To validate Uni-Poly’s effectiveness, we first constructed a polymer caption dataset, Poly-Caption, which incorporates domain knowledge through large language models. Experimental results demonstrate that Uni-Poly consistently outperforms single-modal and existing multimodal approaches across a range of polymer property prediction tasks, including glass transition temperature, density, thermal decomposition temperature, melting point, and electrical resistivity. Notably, the inclusion of textual descriptions provides domain-specific insights that enhance performance, particularly for properties influenced by practical applications or processing conditions. A detailed analysis of modality-specific contributions reveals the complementary strengths of different data types, with SMILES and molecular fingerprints consistently showing the strongest impact, while text and geometry add critical contextual and structural layers for specific properties.

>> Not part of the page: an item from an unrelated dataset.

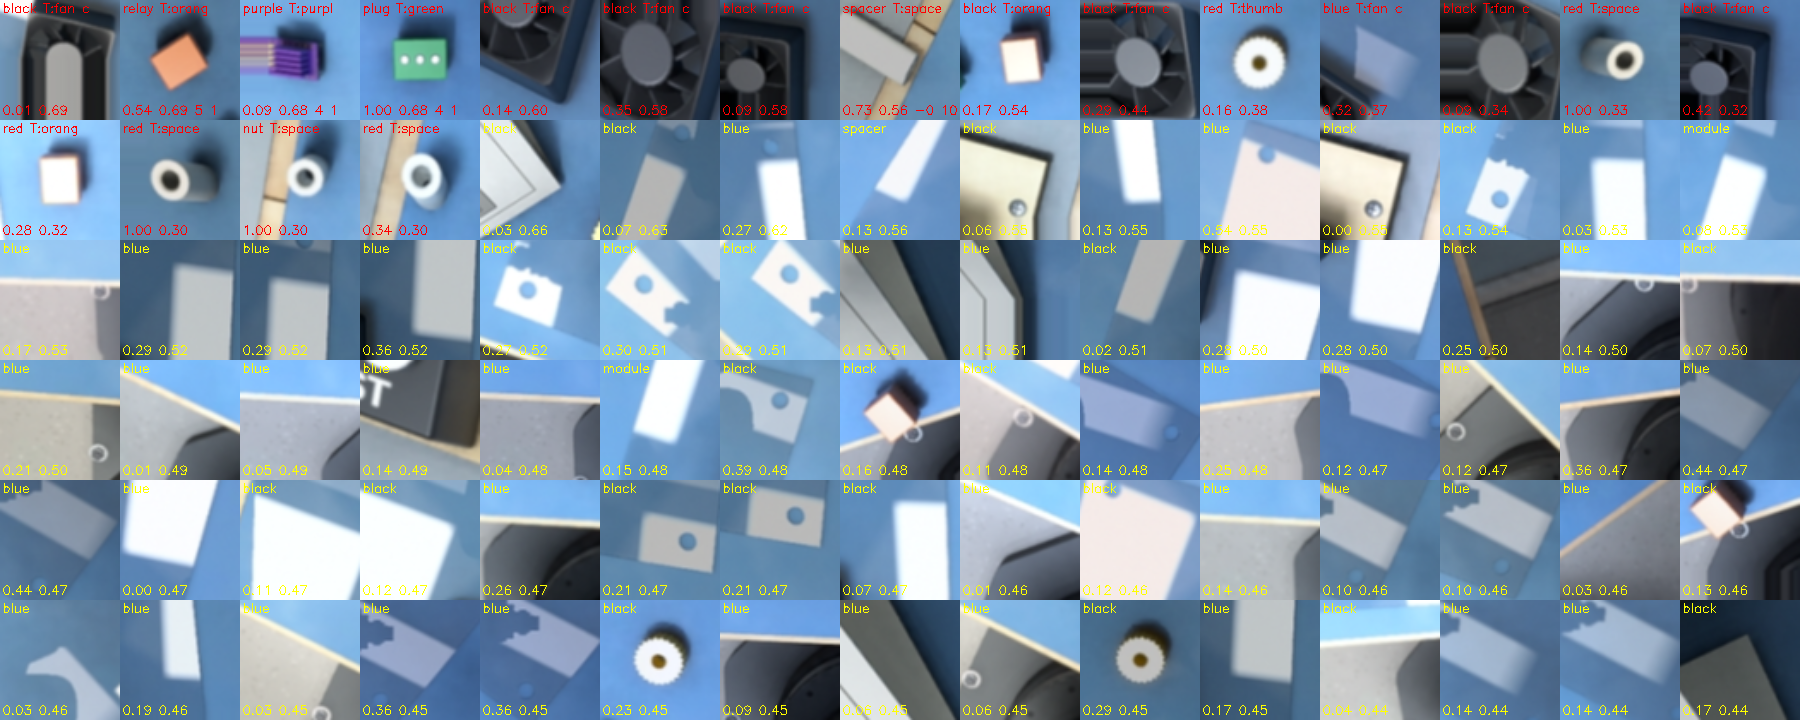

These findings underscore the transformative potential of multimodal and multi-domain approaches in polymer science. By offering a more comprehensive representation of polymers, Uni-Poly enables enhanced predictive accuracy, supporting high-throughput polymer screening and the targeted discovery of novel materials.
Future research will focus on the integration of more comprehensive and information-rich polymer structural features to further enhance predictive accuracy and expand the applicability of our framework to a broader range of properties and more complex polymer systems, such as copolymers. By incorporating these advancements, we aim to improve the model’s capability in predicting diverse polymer behaviors, ultimately enabling more reliable and versatile applications in polymer informatics.
Methods
Polymer representation
Polymer representation aims to convert the chemical information of polymer into forms that can be processed by machine learning algorithms. A variety of methods have been developed to represent polymers. In Fig. 6, we illustrate several representation methods using polystyrene as an example. These polymer representations are categorized into two types: structural representations and textual representations, which are briefly introduced below.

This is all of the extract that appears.